- Hay fever sufferers in Melbourne may be breathing a little easier this spring as some of the city’s trees are injected with hormones in a bid to make them less irritating.
- There is a 75% chance the Ebola virus could reach Europe before the end of the month, scientists have predicted.
- Being curious fires up the brain’s reward circuits, enhancing your ability to learn, MRI scans reveal. The finding, reported in the journal Neuron, provides the first scientific evidence to help explain why it is easier learn about something that you’re interested in.
News on Health Professional Radio. Today is the 7th October 2014. Read by Rebecca Foster.
Hay fever sufferers in Melbourne may be breathing a little easier this spring as some of the city’s trees are injected with hormones in a bid to make them less irritating.
A Melbourne City Council trial will target the hair-producing London Plane trees in the busy cafe precinct of Lygon Street.
It is hoped the injections will stop the tree from producing seed pods, which are often blamed for causing nasal, throat and eye irritations.
The council’s urban landscape manager, Ian Shears, [said]…concerns had been raised by cafe owners about the discomfort caused to customers.
“If you look around the [CBD] around 75 percent of the trees are London planes, and Lygon Street in the cafe strip in particular is where probably most of the concerns from the community come from,” he said.
About three quarters of the city’s trees are London Planes.
Mr Shears said a range of methods were being trialled to reduce the trees’ “anti-social” effects.
There is a 75 per cent chance the Ebola virus could reach Europe before the end of the month, scientists have predicted.
Virus experts have used Ebola spread patterns and airline traffic data to predict that by October 24, there is a 75 per cent chance Ebola will have spread to France and a 50 per cent likelihood it will have been imported into Britain.
“It’s really a lottery,” Derek Gatherer from Britain’s Lancaster University said.
He has based the predictions on the airline capacity remaining the same but even if the number of travellers is cut by 80 per cent to reflect flights to the region stopping, France’s risk is still 25 per cent and Britain’s is 15 per cent.
The deadly Ebola haemorrhagic fever virus has killed more than 3,400 people since it began in West Africa in March and has now started to spread faster, infecting almost 7,200 people so far.
In recent weeks it has spread to Nigeria, Senegal and the United States – where the first case was diagnosed on Tuesday in a man who flew in from Liberia – by unwitting travellers carrying the virus.
The scientific data suggests France is among countries most likely to be hit next because the worst-affected countries – Guinea, Sierra Leone and Liberia – include French speakers and have busy travel routes back.
The World Health Organisation (WHO) has not placed any restrictions on travel and has encouraged airlines to keep flying to the worst-hit countries while British Airways and Emirates airlines have suspended some flights.
But the professor who led the research said the risks change every day the epidemic continues.
Being curious fires up the brain’s reward circuits, enhancing your ability to learn, MRI scans reveal.

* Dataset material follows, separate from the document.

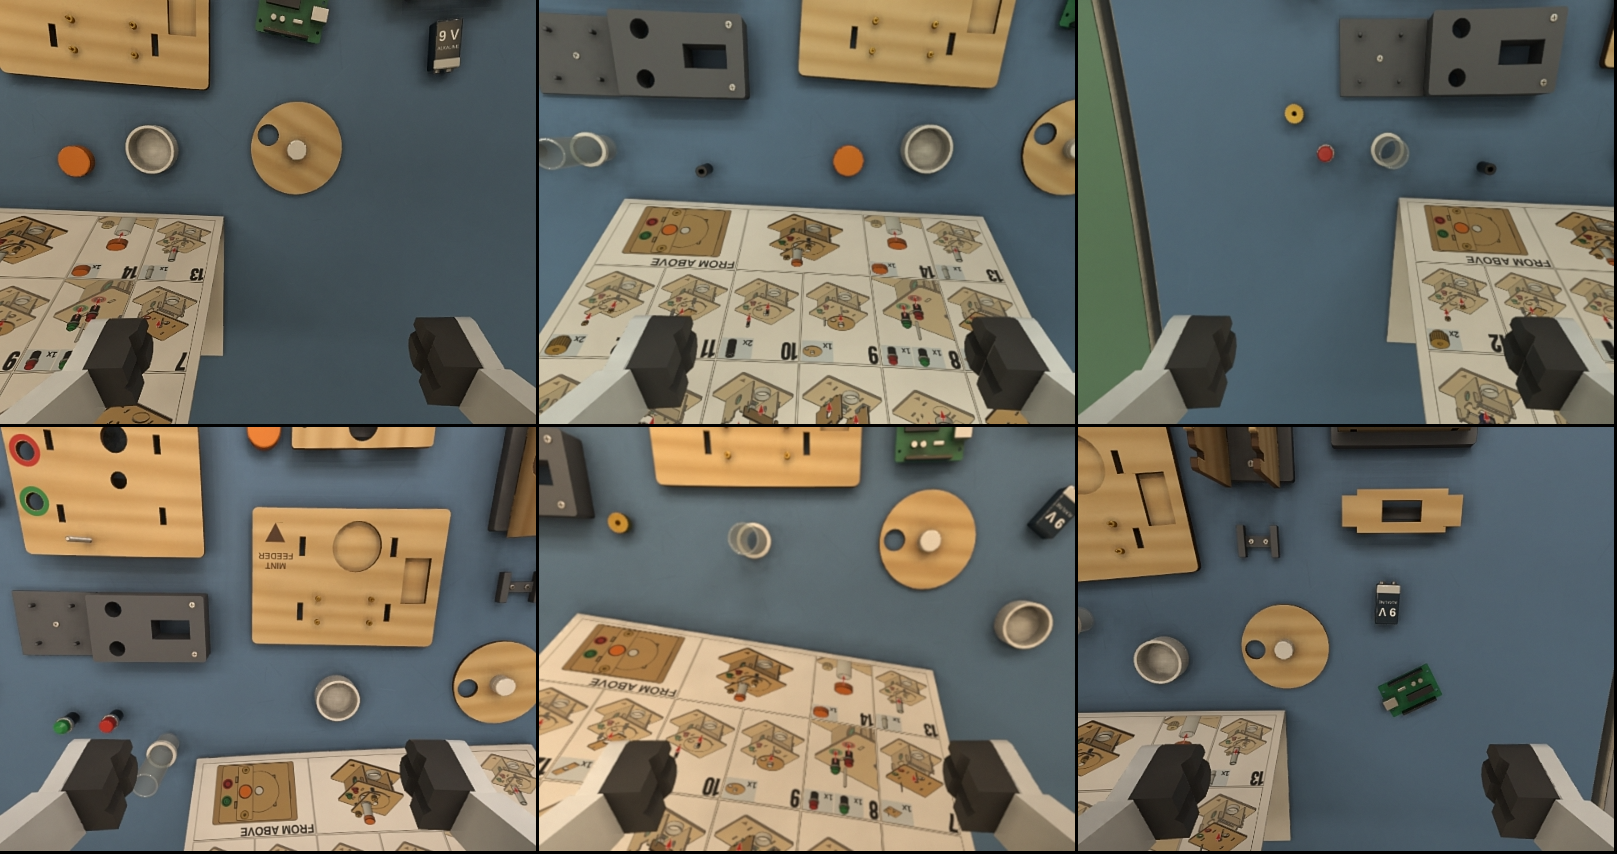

The finding, reported in the journal Neuron, provides the first scientific evidence to help explain why it is easier learn about something that you’re interested in, than if you’re bored stiff.
Importantly, it seems that the enhanced learning ability is not limited to the thing that excites your curiosity: the curious state enables you to better learn about unrelated things too, says study co-author Professor Charan Ranganath of the University of California, Davis.
The researchers say their findings could point to ways to enhance learning in the classroom and may help understand memory problems in elderly people.
The study looked at 19 university students aged between 18 and 31. The students were asked trivia questions. When they didn’t know the answer, they were asked to rate how curious they were about the answer on a scale from 1 to 6.
The researchers then put each student into a scanner which could measure the activity of various brain regions using functional magnetic resonance imaging (fMRI).
While in the scanner, the students were asked only the questions that they were most or least curious about, in a random order.
They had to wait 10 seconds for the answer, during which time they were distracted by being shown a photo of a person’s face, and asked how likely that person was to know the answer to the question.
Afterwards they were tested on their memory for the answers to the trivia questions. They were much better at recalling answers to questions they found interesting, than answers to questions they were not curious about.
The researchers also tested how well the students could remember the faces they had been shown.
Surprisingly, the students were more likely to remember the face of someone that they were shown while pondering a question that they were curious about.
“This work has obviously got implications for teachers and how to teach adolescents,” he adds. “The key thing is to make things interesting and increase people’s curiosity and then they learn naturally.”